Dans un discours d’une tonalité assumée, il a dénoncé ce qu’il considère comme une contradiction structurelle de l’ordre international : d’un côté, l’énoncé récurrent de principes relatifs à la démocratie, à la bonne gouvernance et aux droits humains ; de l’autre, des pratiques économiques et stratégiques qui, selon lui, continueraient de reproduire des logiques d’extraction et de dépendance à l’égard du continent africain.
Cette tension entre discours normatif et pratiques effectives constitue, dans son analyse, le cœur d’un déséquilibre historique qui perdure sous des formes renouvelées.
L’un des axes centraux de son intervention réside dans une lecture critique des mécanismes de sanctions internationales, perçus non comme de simples instruments de régulation politique, mais comme des dispositifs susceptibles d’être influencés par des rapports de force économiques et des intérêts concurrentiels.
Dans cette perspective, les sanctions cessent d’être exclusivement l’expression d’un droit international fondé sur des principes pour devenir des outils inscrits dans des logiques d’opportunité stratégique.
Le Président Kagame a ainsi suggéré que la distribution des contraintes et des indulgences à l’échelle internationale ne serait pas toujours étrangère à des considérations d’influence et de ressources, ce qui introduit une lecture profondément réaliste des relations internationales.
La souveraineté économique comme rupture de posture historique
Au-delà de la critique des asymétries globales, le discours a surtout insisté sur la nécessité d’une transformation interne du positionnement africain dans les chaînes de valeur mondiales.
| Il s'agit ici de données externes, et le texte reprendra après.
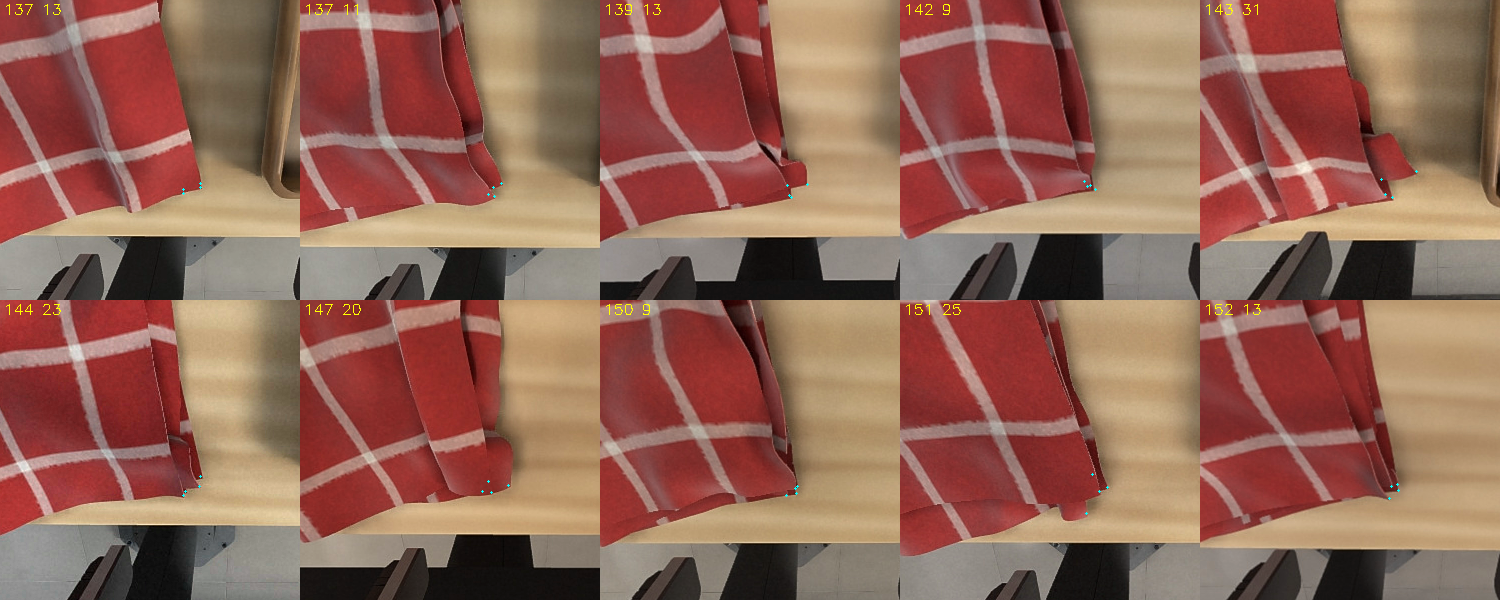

L’idée centrale réside dans le refus d’une posture historique de passivité, dans laquelle les ressources du continent seraient valorisées essentiellement par des acteurs extérieurs, selon leurs propres grilles d’évaluation et leurs propres intérêts.
Cette dénonciation s’accompagne d’un appel à la réappropriation des mécanismes de fixation de la valeur, condition préalable, selon l’orateur, à une souveraineté économique effective.
Dans cette logique, l’enjeu ne se limite pas à une dénonciation du passé ou à une critique des rapports de domination hérités de l’histoire coloniale et postcoloniale ; il s’agit également de redéfinir les conditions contemporaines de la négociation économique.
L’exhortation adressée aux dirigeants africains vise ainsi à substituer à une logique d’attente et de dépendance une capacité de décision autonome, fondée sur la maîtrise des actifs stratégiques et la définition endogène de leur valeur. Loin d’être un simple registre incantatoire, cette posture se présente comme une tentative de reconfiguration du langage de la souveraineté, où l’ouverture économique ne saurait être confondue avec vulnérabilité structurelle.
Ainsi, à travers cette intervention, c’est moins une rupture avec le système mondial qui est revendiquée qu’une volonté de repositionnement à l’intérieur de celui-ci, en vue d’en rééquilibrer les termes.
La parole prononcée à Kigali s’inscrit dès lors dans une dynamique plus large de redéfinition des rapports entre l’Afrique et les centres de décision économiques globaux, où la souveraineté n’est plus seulement politique, mais pleinement assumée comme catégorie économique et stratégique.